The calculations will add to the debate on the success of initiatives in the past year to end a logjam in resolving a spate of sovereign defaults and Ukraine’s war financing in response to Russia’s invasion.

In recent months Ghana and Zambia have exited lengthy bond defaults, and Ukraine replaced a wartime payment suspension, after holders of Kyiv’s US dollar debt agreed to cuts in the value of their holdings.

Sri Lanka is also close to completing a long-delayed bond restructuring, while Suriname resolved a default last year.

These countries have also been doing deals with official creditors and other private lenders, but unlike bondholders the terms have generally not been fully disclosed, making it difficult to assess what returns they will make.

To arrive at the $14bn figure, Debt Justice assumed that investors bought half of their bonds when they were originally sold by governments, usually at face value, and half at market prices, which collapsed as defaults loomed and then in some cases took years to be resolved.

The profits are compared to the returns investors would have made buying US government debt over the same period, as a safe asset, and reflect both high interest payments on bonds before defaults, and the benefit of buying defaulted debt at low prices, Debt Justice said.

Theoretical profits would be as low as $1.9bn if all bonds were bought at face value and none of the upside payments were triggered, and as high as $26bn if all bonds were instead bought at low prices and attracted the maximum possible upside, according to the estimates.

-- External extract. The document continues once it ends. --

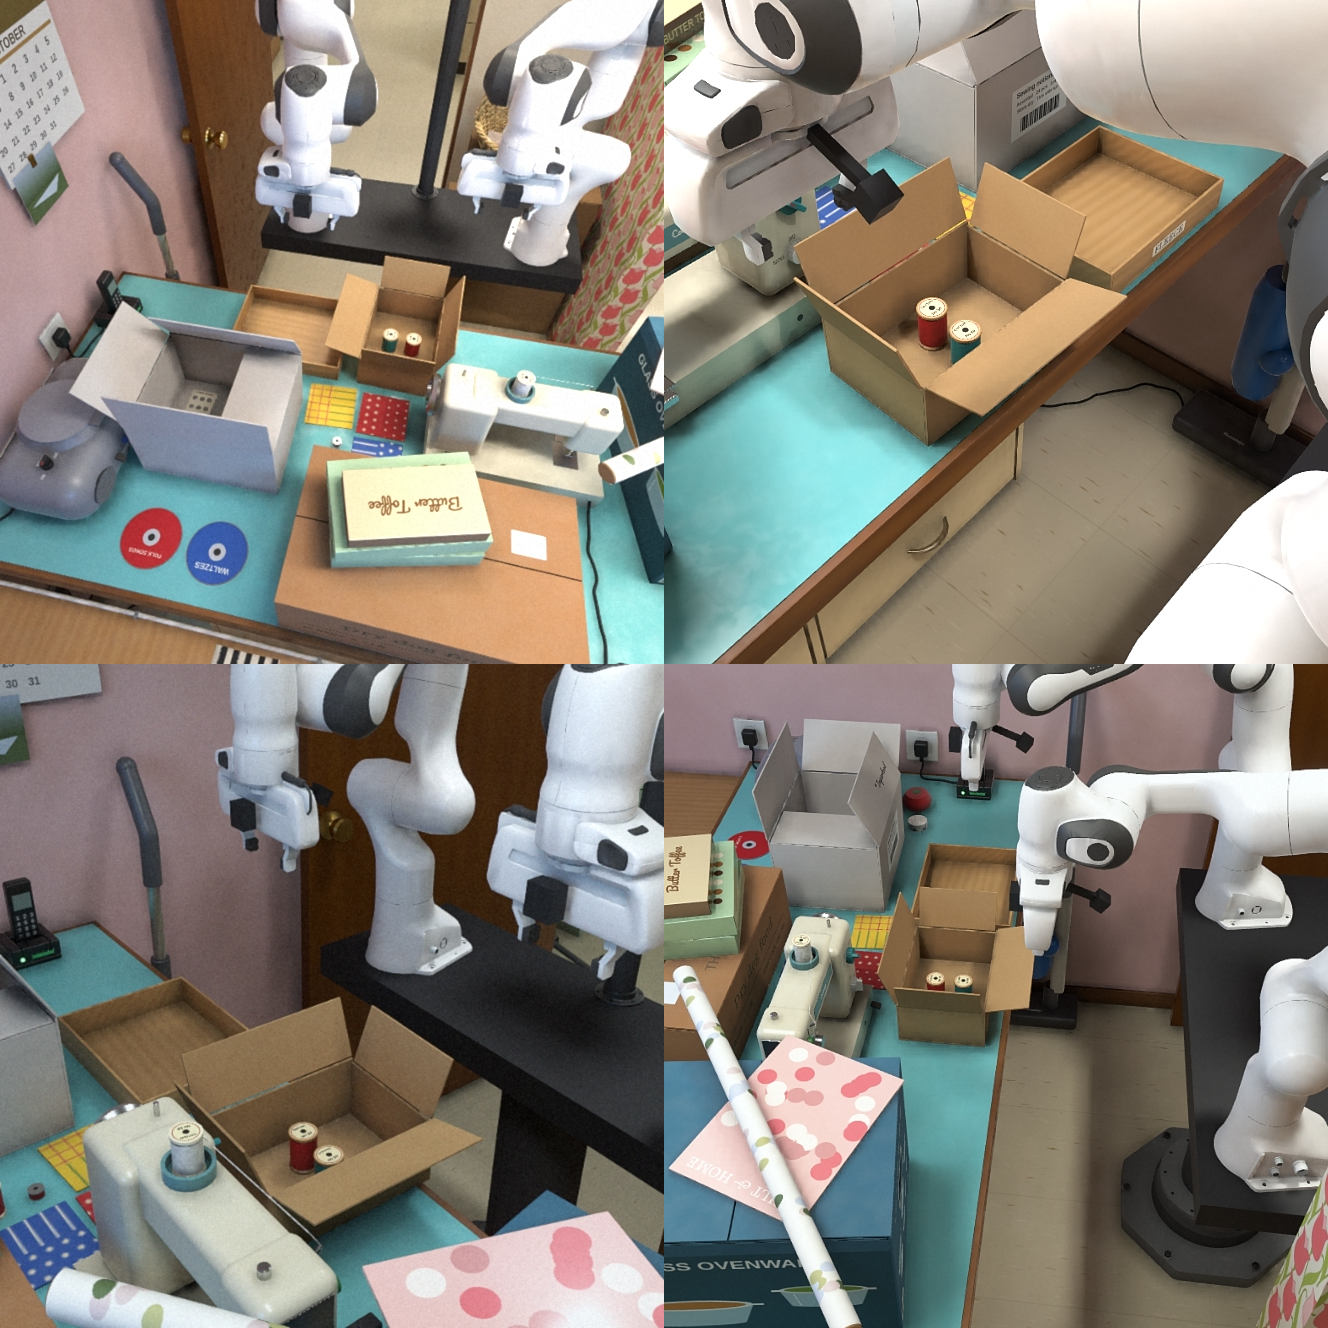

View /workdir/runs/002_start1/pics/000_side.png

“The caveat is that the calculations assume that the restructured debt will be repaid. It’s not that they’ve realised the profit yet. We think there are dangers of countries having to restructure again in the future,” Jones said.

The Debt Justice calculations underscore that “bondholders have got substantial upside” from Sri Lanka’s proposed restructuring and Zambia’s deal, said Brad Setser, senior fellow at the Council on Foreign Relations.

Several of the recent restructurings outside Ghana contain provisions that will reward bondholders with higher payouts if their economies outperform targets in the years ahead.

Triggers for these payments will typically be assessed at the point the countries are due to exit IMF bailouts in the next few years. That risks “debt levels that ironically create very real risks of distress, immediately after the programme periods”, Setser said.

While some of the restructurings such as Sri Lanka’s also have downside provisions to reduce payments in the event of future economic trouble, they do not go far enough, he added.

Investors and advisers to governments have nevertheless said that these so-called “contingent” payments have been needed in order to bridge deep disagreements over official projections of the post-default path of countries, and get negotiations over the line.